Concepts in the NMR structural analysis of perfluoroalkyl groups: characterization of the bis(n-perfluoroalkyl)zinc compounds: Zn(n-CmF2m+1)2·2THF (m = 4, 6, 7, 8) and Zn(n-C6F13)2·2CH3CN

Two-dimensional NMR spectroscopy was used in the structural characterization of the bis(n-perfluoroalkyl)zinc compounds Zn(Rf)2·2D with Rf=n-C4F9, n-C6F13, n-C7F15, n-C8F17; D=tetrahydrofuran and Rf=n-C6F13; D=acetonitrile. Since 4J(19F,19F) is the strongest coupling occurring in the 19F spin system of n-perfluoroalkyl ligands, CFx groups in 1,3-position could be identified by 19F,19F correlation spectroscopy (COSY). In this way the complete information on neighborhood relations in the n-CmF2m+1 chain is cut into two series of 4J connected CFx groups.

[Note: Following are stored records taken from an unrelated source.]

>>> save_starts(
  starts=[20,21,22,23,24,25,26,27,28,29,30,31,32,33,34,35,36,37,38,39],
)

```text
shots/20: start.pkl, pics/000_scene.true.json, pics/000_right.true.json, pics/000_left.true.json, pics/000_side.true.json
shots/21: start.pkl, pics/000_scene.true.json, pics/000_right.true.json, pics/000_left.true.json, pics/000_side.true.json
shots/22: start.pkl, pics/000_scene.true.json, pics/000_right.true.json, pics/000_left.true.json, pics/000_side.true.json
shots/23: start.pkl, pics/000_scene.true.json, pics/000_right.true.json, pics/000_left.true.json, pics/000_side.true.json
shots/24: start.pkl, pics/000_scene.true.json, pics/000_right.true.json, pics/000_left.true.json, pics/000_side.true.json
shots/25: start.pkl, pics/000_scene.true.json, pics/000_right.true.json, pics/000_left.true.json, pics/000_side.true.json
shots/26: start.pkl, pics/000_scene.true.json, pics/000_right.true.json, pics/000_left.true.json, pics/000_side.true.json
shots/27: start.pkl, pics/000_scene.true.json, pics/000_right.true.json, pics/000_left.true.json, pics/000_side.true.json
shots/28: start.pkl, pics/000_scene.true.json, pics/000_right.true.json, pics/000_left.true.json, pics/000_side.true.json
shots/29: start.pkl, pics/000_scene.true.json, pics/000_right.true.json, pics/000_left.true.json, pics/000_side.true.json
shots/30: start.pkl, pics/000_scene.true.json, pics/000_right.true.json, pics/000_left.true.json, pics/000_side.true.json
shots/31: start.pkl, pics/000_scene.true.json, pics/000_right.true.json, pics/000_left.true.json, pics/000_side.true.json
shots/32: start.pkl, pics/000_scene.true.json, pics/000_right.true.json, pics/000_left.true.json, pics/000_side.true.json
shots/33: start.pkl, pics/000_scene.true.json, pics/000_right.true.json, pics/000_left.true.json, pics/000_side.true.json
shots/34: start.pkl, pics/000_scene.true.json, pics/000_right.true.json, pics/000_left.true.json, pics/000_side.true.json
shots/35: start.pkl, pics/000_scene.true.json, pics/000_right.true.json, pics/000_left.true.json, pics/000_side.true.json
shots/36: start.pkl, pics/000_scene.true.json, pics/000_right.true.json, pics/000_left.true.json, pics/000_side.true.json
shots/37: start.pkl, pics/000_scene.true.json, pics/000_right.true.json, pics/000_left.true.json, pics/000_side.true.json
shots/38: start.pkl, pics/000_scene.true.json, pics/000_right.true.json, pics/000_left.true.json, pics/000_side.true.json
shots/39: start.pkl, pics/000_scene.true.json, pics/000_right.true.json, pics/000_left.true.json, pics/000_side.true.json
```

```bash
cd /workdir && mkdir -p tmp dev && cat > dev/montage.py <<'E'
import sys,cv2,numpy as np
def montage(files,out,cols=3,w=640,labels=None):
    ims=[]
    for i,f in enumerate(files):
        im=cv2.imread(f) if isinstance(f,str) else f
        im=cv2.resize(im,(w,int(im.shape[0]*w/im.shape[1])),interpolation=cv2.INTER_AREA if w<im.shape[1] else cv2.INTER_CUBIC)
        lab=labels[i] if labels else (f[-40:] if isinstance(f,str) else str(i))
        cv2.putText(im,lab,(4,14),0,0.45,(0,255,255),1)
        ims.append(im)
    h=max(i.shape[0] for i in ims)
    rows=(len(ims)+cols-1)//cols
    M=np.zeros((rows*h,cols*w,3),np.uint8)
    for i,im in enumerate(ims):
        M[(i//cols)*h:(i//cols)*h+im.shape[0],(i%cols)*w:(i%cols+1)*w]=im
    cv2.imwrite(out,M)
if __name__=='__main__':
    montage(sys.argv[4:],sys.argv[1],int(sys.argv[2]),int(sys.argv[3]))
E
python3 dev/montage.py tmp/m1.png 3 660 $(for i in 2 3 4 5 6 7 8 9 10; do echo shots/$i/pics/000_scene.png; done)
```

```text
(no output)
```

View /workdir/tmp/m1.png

Important information how these two series must be joined together was obtained from the assignment of the CF3 group signal (relative intensity), from weak 19F,19F couplings (resulting from interactions via three, five, or even six bonds), and from 1J-13C, 19F correlations, which characterize the α-CF2 group by the typical downfield shift of the metal substituted carbon atom. When this information was not sufficient, 13C,19F correlations via one and two bonds were carried out to identify directly neighboring CFx groups. It was demonstrated that this type of two-dimensional correlation spectroscopy provides an independent and unambiguous possibility to characterize the constitution of perfluoroalkyl groups. From the obtained chemical shift values the following characteristic trends were deduced. The CF3 group exhibits the most downfield and the neighboring CF2 group the most highfield 19F chemical shift values. The subsequent CF2 groups up to the CF2 group in β-position to the Zn atom show increasing δ(19F) values. The resulting sequence of signals is only interrupted by the resonance of the α-CF2 group appearing at a not well-defined position. In the 19F decoupled 13C spectrum the peak of the α-CF2 group constitutes the most downfield shift value. The 13C resonances of the remaining CF2 groups, although falling into a very narrow range, are shifted to higher field with increasing distance from the Zn atom. The signal of the CF3 group, appearing between those of the α- and β-CF2 groups, is well characterized by its chemical shift (very close to 118.8 ppm) and by its different phase in the 13C{19F} DEPT 135 spectrum. Thus, a well-defined relation between 13C chemical shifts and structure was established.